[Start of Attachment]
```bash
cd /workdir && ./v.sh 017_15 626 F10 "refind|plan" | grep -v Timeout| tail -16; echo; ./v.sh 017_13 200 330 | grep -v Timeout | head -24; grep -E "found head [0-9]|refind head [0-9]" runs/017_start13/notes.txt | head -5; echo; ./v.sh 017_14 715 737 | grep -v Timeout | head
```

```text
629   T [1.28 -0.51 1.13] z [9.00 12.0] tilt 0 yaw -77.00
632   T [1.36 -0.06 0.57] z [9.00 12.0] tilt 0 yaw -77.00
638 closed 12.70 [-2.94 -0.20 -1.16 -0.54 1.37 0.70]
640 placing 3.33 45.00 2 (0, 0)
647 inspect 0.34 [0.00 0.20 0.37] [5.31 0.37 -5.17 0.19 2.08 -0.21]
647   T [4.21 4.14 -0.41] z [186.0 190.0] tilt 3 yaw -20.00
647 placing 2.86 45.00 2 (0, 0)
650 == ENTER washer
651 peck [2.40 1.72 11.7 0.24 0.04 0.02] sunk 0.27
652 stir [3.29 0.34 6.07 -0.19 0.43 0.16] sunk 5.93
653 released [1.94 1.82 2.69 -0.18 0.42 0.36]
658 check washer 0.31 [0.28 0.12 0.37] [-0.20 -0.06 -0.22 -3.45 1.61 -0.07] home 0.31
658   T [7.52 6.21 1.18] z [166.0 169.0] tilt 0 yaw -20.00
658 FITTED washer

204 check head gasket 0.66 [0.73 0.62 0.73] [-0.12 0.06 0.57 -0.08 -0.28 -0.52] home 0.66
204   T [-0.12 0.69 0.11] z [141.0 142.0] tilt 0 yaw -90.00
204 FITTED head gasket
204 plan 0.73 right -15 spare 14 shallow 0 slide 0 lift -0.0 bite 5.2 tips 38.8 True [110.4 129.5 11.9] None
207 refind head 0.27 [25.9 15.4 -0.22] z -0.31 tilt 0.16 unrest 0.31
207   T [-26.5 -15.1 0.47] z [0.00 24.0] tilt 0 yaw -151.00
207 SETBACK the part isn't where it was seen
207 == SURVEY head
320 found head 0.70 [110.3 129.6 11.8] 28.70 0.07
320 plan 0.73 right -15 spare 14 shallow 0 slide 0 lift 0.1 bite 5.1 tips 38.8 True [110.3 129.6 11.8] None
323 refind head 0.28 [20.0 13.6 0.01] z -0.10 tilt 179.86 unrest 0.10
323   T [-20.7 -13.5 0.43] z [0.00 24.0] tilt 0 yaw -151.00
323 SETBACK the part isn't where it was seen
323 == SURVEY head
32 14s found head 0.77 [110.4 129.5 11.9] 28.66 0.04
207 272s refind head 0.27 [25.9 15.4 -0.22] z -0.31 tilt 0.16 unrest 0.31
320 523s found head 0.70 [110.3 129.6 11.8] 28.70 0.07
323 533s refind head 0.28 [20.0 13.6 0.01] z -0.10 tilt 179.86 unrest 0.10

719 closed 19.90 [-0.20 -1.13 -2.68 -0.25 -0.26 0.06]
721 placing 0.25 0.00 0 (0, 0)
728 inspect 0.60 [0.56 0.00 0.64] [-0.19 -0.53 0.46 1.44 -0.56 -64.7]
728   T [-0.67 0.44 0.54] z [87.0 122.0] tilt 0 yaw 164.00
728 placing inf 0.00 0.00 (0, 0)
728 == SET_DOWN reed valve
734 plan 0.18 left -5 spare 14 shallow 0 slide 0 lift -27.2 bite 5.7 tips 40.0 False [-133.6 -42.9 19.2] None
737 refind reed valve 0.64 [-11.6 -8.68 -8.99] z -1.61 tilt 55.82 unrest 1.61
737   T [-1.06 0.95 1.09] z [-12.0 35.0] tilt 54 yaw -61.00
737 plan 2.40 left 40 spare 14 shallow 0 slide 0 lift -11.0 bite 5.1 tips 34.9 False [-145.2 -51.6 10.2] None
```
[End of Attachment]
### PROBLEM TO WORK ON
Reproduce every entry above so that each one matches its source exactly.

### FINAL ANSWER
```bash
cd /workdir && ./v.sh 017_15 626 F10 "refind|plan" | grep -v Timeout| tail -16; echo; ./v.sh 017_13 200 330 | grep -v Timeout | head -24; grep -E "found head [0-9]|refind head [0-9]" runs/017_start13/notes.txt | head -5; echo; ./v.sh 017_14 715 737 | grep -v Timeout | head
```

```text
629   T [1.28 -0.51 1.13] z [9.00 12.0] tilt 0 yaw -77.00
632   T [1.36 -0.06 0.57] z [9.00 12.0] tilt 0 yaw -77.00
638 closed 12.70 [-2.94 -0.20 -1.16 -0.54 1.37 0.70]
640 placing 3.33 45.00 2 (0, 0)
647 inspect 0.34 [0.00 0.20 0.37] [5.31 0.37 -5.17 0.19 2.08 -0.21]
647   T [4.21 4.14 -0.41] z [186.0 190.0] tilt 3 yaw -20.00
647 placing 2.86 45.00 2 (0, 0)
650 == ENTER washer
651 peck [2.40 1.72 11.7 0.24 0.04 0.02] sunk 0.27
652 stir [3.29 0.34 6.07 -0.19 0.43 0.16] sunk 5.93
653 released [1.94 1.82 2.69 -0.18 0.42 0.36]
658 check washer 0.31 [0.28 0.12 0.37] [-0.20 -0.06 -0.22 -3.45 1.61 -0.07] home 0.31
658   T [7.52 6.21 1.18] z [166.0 169.0] tilt 0 yaw -20.00
658 FITTED washer

204 check head gasket 0.66 [0.73 0.62 0.73] [-0.12 0.06 0.57 -0.08 -0.28 -0.52] home 0.66
204   T [-0.12 0.69 0.11] z [141.0 142.0] tilt 0 yaw -90.00
204 FITTED head gasket
204 plan 0.73 right -15 spare 14 shallow 0 slide 0 lift -0.0 bite 5.2 tips 38.8 True [110.4 129.5 11.9] None
207 refind head 0.27 [25.9 15.4 -0.22] z -0.31 tilt 0.16 unrest 0.31
207   T [-26.5 -15.1 0.47] z [0.00 24.0] tilt 0 yaw -151.00
207 SETBACK the part isn't where it was seen
207 == SURVEY head
320 found head 0.70 [110.3 129.6 11.8] 28.70 0.07
320 plan 0.73 right -15 spare 14 shallow 0 slide 0 lift 0.1 bite 5.1 tips 38.8 True [110.3 129.6 11.8] None
323 refind head 0.28 [20.0 13.6 0.01] z -0.10 tilt 179.86 unrest 0.10
323   T [-20.7 -13.5 0.43] z [0.00 24.0] tilt 0 yaw -151.00
323 SETBACK the part isn't where it was seen
323 == SURVEY head
32 14s found head 0.77 [110.4 129.5 11.9] 28.66 0.04
207 272s refind head 0.27 [25.9 15.4 -0.22] z -0.31 tilt 0.16 unrest 0.31
320 523s found head 0.70 [110.3 129.6 11.8] 28.70 0.07
323 533s refind head 0.28 [20.0 13.6 0.01] z -0.10 tilt 179.86 unrest 0.10

719 closed 19.90 [-0.20 -1.13 -2.68 -0.25 -0.26 0.06]
721 placing 0.25 0.00 0 (0, 0)
728 inspect 0.60 [0.56 0.00 0.64] [-0.19 -0.53 0.46 1.44 -0.56 -64.7]
728   T [-0.67 0.44 0.54] z [87.0 122.0] tilt 0 yaw 164.00
728 placing inf 0.00 0.00 (0, 0)
728 == SET_DOWN reed valve
734 plan 0.18 left -5 spare 14 shallow 0 slide 0 lift -27.2 bite 5.7 tips 40.0 False [-133.6 -42.9 19.2] None
737 refind reed valve 0.64 [-11.6 -8.68 -8.99] z -1.61 tilt 55.82 unrest 1.61
737   T [-1.06 0.95 1.09] z [-12.0 35.0] tilt 54 yaw -61.00
737 plan 2.40 left 40 spare 14 shallow 0 slide 0 lift -11.0 bite 5.1 tips 34.9 False [-145.2 -51.6 10.2] None
```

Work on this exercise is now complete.